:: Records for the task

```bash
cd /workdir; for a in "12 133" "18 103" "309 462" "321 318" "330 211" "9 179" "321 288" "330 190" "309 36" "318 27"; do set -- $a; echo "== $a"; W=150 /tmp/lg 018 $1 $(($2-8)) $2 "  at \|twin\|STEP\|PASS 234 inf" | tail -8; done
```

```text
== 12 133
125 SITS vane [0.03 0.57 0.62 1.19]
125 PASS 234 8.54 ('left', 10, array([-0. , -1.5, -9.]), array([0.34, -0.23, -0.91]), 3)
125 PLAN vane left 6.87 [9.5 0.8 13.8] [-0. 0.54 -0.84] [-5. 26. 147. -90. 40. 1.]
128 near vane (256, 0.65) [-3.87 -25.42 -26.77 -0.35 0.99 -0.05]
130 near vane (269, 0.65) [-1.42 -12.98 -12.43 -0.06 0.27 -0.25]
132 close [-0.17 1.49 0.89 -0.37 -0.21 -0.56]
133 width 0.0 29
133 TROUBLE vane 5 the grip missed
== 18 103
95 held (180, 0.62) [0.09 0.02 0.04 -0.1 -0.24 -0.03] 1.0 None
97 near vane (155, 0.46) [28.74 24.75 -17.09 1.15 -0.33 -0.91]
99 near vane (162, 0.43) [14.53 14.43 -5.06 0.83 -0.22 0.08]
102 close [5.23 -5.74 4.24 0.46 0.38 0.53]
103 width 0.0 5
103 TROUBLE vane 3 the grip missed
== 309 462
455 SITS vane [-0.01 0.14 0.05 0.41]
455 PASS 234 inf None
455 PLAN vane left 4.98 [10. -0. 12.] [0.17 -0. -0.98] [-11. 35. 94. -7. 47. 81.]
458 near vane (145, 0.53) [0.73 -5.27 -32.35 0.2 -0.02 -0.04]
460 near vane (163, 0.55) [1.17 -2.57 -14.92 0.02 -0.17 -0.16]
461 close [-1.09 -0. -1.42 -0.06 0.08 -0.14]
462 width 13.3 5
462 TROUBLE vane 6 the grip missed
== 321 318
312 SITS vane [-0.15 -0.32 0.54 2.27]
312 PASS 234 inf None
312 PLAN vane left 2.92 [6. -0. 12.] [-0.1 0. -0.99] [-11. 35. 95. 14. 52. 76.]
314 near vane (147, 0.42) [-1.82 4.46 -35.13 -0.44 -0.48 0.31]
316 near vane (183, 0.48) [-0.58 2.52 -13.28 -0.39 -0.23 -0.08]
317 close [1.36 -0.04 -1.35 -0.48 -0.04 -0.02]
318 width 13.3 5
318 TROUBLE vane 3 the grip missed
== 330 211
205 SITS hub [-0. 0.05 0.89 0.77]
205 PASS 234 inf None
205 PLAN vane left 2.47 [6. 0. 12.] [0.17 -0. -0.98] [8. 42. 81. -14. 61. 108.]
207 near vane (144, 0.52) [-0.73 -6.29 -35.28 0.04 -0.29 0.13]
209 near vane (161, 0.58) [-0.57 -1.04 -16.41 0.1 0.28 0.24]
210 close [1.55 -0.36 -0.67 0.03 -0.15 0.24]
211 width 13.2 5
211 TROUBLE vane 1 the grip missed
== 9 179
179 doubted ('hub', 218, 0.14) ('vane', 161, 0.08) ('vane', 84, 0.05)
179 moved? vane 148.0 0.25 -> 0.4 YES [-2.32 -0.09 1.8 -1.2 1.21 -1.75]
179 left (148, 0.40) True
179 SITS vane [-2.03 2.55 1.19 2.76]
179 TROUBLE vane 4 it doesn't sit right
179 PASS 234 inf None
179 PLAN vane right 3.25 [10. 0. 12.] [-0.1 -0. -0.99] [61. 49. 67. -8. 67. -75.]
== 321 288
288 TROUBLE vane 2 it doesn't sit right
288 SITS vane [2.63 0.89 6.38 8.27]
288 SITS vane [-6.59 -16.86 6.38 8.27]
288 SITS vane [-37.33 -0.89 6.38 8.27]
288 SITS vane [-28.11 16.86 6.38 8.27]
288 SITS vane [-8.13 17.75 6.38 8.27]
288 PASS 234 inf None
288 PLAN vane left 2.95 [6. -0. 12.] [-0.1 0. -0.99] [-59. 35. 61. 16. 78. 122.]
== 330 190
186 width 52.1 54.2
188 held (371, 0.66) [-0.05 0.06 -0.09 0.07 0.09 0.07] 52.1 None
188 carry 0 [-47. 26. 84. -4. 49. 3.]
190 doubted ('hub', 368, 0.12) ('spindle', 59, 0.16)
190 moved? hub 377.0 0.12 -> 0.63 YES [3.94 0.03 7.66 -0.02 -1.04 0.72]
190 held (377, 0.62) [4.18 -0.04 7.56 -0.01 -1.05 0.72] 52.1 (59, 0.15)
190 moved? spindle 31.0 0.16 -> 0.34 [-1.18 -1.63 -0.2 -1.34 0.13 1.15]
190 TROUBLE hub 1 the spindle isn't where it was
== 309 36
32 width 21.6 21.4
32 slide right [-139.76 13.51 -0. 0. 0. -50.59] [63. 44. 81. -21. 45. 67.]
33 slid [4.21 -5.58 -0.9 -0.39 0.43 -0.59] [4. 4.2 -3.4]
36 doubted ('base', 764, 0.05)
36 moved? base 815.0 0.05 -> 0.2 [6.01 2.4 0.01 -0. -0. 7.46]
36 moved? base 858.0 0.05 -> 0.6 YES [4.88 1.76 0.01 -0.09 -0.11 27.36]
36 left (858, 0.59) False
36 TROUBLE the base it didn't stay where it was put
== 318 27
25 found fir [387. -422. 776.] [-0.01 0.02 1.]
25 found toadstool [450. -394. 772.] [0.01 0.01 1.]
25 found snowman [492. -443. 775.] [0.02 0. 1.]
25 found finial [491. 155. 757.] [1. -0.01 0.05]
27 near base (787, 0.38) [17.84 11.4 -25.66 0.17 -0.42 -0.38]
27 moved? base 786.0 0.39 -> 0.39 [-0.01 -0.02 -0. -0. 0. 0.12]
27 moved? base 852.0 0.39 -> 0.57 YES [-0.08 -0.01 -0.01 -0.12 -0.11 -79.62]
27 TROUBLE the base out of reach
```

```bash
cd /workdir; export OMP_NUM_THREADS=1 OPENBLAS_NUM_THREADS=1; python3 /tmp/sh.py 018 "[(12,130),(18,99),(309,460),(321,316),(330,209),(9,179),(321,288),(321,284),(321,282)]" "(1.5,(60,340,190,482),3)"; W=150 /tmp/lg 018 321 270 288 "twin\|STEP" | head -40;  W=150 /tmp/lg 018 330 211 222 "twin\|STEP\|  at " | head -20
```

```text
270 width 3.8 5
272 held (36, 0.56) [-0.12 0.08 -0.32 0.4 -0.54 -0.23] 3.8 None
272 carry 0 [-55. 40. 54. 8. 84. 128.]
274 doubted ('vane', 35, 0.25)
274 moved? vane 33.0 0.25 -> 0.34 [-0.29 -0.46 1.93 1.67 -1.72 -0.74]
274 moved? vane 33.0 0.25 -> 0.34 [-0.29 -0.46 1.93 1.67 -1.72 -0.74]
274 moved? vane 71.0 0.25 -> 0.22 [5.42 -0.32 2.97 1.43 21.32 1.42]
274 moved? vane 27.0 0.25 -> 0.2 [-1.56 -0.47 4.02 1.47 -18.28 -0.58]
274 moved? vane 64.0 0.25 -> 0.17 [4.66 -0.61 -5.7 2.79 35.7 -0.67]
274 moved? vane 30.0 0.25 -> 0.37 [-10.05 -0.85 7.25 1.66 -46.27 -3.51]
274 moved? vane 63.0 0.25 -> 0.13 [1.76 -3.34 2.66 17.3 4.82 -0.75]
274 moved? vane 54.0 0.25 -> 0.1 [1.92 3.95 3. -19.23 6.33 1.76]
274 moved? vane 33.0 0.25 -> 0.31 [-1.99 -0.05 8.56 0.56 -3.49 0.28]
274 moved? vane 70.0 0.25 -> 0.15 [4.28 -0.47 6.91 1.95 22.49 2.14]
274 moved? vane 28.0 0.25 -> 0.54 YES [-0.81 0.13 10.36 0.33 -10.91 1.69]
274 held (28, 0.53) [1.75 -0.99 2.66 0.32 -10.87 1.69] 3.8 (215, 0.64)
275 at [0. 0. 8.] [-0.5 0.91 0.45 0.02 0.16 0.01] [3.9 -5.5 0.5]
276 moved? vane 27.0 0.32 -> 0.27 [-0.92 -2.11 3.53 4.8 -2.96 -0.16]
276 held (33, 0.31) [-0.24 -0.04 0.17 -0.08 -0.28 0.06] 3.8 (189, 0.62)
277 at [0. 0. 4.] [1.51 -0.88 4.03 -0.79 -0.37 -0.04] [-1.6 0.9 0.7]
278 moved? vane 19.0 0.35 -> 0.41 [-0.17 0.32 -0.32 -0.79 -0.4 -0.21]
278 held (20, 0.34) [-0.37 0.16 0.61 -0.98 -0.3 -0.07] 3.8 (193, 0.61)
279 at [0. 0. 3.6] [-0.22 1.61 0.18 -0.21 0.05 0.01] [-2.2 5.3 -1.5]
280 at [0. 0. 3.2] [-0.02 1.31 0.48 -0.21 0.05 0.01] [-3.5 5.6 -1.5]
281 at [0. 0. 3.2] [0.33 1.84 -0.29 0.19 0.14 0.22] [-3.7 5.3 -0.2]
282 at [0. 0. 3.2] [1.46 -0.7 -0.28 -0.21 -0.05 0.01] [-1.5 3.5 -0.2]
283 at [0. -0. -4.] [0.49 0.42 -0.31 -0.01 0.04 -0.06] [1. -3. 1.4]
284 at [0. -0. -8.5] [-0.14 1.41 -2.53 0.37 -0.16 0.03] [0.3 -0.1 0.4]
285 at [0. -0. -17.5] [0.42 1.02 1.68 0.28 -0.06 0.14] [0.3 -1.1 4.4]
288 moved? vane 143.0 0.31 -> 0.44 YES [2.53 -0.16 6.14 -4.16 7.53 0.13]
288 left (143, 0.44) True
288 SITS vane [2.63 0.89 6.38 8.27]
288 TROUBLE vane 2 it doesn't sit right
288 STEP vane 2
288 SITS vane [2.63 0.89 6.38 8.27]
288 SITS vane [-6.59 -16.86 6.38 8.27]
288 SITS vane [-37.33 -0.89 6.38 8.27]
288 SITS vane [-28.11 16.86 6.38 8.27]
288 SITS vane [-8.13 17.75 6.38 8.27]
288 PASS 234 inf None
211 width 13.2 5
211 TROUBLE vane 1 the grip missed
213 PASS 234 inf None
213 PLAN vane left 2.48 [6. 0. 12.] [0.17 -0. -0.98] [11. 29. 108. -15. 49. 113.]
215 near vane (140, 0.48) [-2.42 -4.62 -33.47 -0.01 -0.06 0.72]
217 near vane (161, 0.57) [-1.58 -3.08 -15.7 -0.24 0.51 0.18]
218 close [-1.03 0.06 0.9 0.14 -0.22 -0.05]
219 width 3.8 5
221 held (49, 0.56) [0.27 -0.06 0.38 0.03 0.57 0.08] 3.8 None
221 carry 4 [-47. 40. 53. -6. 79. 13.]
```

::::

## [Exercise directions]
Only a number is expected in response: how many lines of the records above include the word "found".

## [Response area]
4